更年期および閉経後女性における抗うつストラテジーとしてのエストラジオール短期使用
Short-Term Use of Estradiol as an Antidepressant Strategy in Perimenopausal and Postmenopausal Women
 
更年期および閉経後女性におけるうつ病緩和に経皮17-β-エストラジオールを用いた小規模(対象者20名)オープン試験結果の報告がなされた。治療反応において有意差が認められ、更年期女性では9名中6名でうつ症状の完全寛解を認めた一方、閉経後女性では11名中1名で反応を示したのみであった。興味深いことに、血管運動性症状の改善と気分における効果とは関係を示さなかった。



双極性障害の治療
Management of Bipolar Disorder
  
Topiramateによる急速交代型気分障害の治療
Topiramate Treatment of Rapid-Cycling Mood Disorder
 
急速交代型双極性障害に対するtopiramateの効果についての小規模臨床試験(対象者数は調査開始時60名、追跡調査終了時40名)の結果が報告された。治療によって、それまで増加していたYoung Mania尺度とハミルトン抑うつ尺度の得点は有意な改善を認めた。3年後、topiramate(しばしばlamotrigineと併用)は、双極性I型障害においては非定型抗精神病薬と、双極性II型障害においては抗うつ薬と併用されるなど、多くの患者は複数の薬剤による治療を受けていた。  

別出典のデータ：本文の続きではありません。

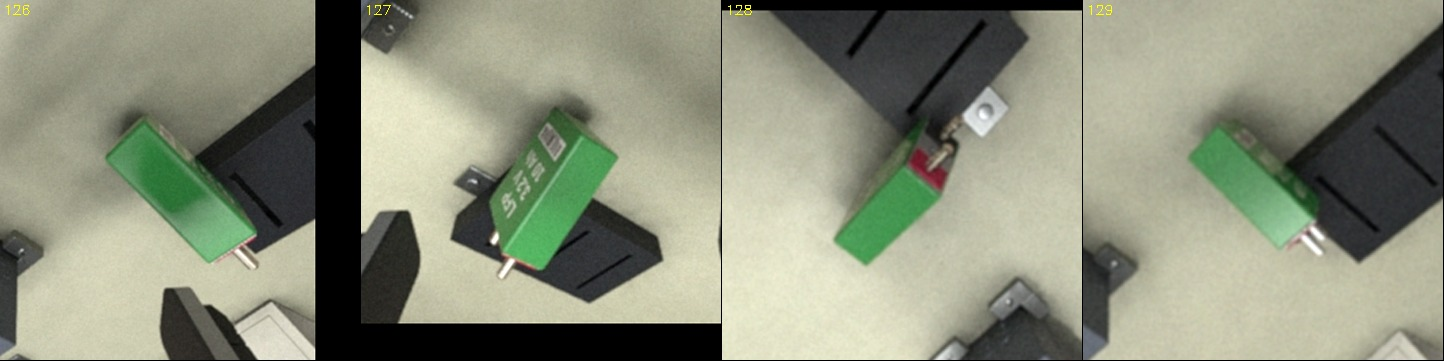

子どもの精神疾患への沈黙を破って:国のイニシアティブ、早期発見、
および新たな薬物療法について(Part1)
Breaking the Silence of Children's Mental Illness: National Initiatives, Early Detection, and New Pharmacotherapies, Part 1
  
子どもの精神疾患:従来の枠を踏み出して診断すること
Mental Illness in Children: Diagnosing Outside the Box
 
児童や思春期患者の診断には、大人と異なる以下の2つの特性を考慮する必要がある。@行動や症状が状況依存性である。A急速に変化する発達段階にあるため病像の 多様性が生じる(ADHDから気分調節の困難さを経て双極性障害BPDへの移行)。BPD患 者の子の研究で認められる深い病理、ADHDとBPD等の多様な重複診断を報告した。
  
児童精神医学における非定型抗精神病薬:十分に計画された試験での有用性について
Atypical Antipsychotics in Pediatric Psychiatry: Efficacy in Well-Designed Trials
 
様々な児童・思春期精神障害に対して、非定型抗精神病薬を用いての二重盲検比較試験が行われてきた。小児分裂病へのclozapine、行為障害や自閉症へのリスペリドン、トウレット障害へのziprasidoneの有用性が示す報告が紹介された。多くのオープン試験でも、非定型抗精神病薬の有効性と忍容性が総じて示されており、対照との比較試験での追認が不可欠である。